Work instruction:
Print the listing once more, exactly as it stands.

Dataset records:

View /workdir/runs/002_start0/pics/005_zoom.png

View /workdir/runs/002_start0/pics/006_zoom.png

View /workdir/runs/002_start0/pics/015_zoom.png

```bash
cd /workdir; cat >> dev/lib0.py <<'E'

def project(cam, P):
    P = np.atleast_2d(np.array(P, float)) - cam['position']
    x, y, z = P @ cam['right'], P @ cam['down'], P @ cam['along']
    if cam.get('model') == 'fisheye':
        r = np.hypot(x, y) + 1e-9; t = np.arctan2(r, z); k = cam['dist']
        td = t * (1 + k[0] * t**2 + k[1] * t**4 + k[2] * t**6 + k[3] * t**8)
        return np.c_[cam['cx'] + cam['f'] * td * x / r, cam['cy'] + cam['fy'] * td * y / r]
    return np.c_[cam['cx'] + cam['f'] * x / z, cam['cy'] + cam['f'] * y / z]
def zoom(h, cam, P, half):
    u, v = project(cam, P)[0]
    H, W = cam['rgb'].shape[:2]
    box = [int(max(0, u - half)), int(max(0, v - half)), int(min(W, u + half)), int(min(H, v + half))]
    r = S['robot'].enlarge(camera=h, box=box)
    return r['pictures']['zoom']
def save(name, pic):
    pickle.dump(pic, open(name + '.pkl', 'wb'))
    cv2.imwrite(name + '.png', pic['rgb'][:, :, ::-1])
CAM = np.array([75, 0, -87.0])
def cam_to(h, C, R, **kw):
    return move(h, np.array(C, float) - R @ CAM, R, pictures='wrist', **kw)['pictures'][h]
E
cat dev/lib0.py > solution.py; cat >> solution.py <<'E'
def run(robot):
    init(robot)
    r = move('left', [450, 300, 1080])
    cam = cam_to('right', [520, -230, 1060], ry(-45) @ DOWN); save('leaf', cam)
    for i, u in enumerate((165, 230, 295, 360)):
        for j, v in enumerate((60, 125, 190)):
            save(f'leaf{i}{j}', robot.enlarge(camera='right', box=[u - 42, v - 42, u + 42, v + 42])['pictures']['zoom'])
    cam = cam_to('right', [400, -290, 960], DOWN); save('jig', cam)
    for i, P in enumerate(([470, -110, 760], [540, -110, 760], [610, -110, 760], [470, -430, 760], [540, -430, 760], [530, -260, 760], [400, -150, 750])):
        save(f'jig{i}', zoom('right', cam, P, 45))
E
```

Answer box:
View /workdir/runs/002_start0/pics/005_zoom.png

View /workdir/runs/002_start0/pics/006_zoom.png

View /workdir/runs/002_start0/pics/015_zoom.png

```bash
cd /workdir; cat >> dev/lib0.py <<'E'

def project(cam, P):
    P = np.atleast_2d(np.array(P, float)) - cam['position']
    x, y, z = P @ cam['right'], P @ cam['down'], P @ cam['along']
    if cam.get('model') == 'fisheye':
        r = np.hypot(x, y) + 1e-9; t = np.arctan2(r, z); k = cam['dist']
        td = t * (1 + k[0] * t**2 + k[1] * t**4 + k[2] * t**6 + k[3] * t**8)
        return np.c_[cam['cx'] + cam['f'] * td * x / r, cam['cy'] + cam['fy'] * td * y / r]
    return np.c_[cam['cx'] + cam['f'] * x / z, cam['cy'] + cam['f'] * y / z]
def zoom(h, cam, P, half):
    u, v = project(cam, P)[0]
    H, W = cam['rgb'].shape[:2]
    box = [int(max(0, u - half)), int(max(0, v - half)), int(min(W, u + half)), int(min(H, v + half))]
    r = S['robot'].enlarge(camera=h, box=box)
    return r['pictures']['zoom']
def save(name, pic):
    pickle.dump(pic, open(name + '.pkl', 'wb'))
    cv2.imwrite(name + '.png', pic['rgb'][:, :, ::-1])
CAM = np.array([75, 0, -87.0])
def cam_to(h, C, R, **kw):
    return move(h, np.array(C, float) - R @ CAM, R, pictures='wrist', **kw)['pictures'][h]
E
cat dev/lib0.py > solution.py; cat >> solution.py <<'E'
def run(robot):
    init(robot)
    r = move('left', [450, 300, 1080])
    cam = cam_to('right', [520, -230, 1060], ry(-45) @ DOWN); save('leaf', cam)
    for i, u in enumerate((165, 230, 295, 360)):
        for j, v in enumerate((60, 125, 190)):
            save(f'leaf{i}{j}', robot.enlarge(camera='right', box=[u - 42, v - 42, u + 42, v + 42])['pictures']['zoom'])
    cam = cam_to('right', [400, -290, 960], DOWN); save('jig', cam)
    for i, P in enumerate(([470, -110, 760], [540, -110, 760], [610, -110, 760], [470, -430, 760], [540, -430, 760], [530, -260, 760], [400, -150, 750])):
        save(f'jig{i}', zoom('right', cam, P, 45))
E
```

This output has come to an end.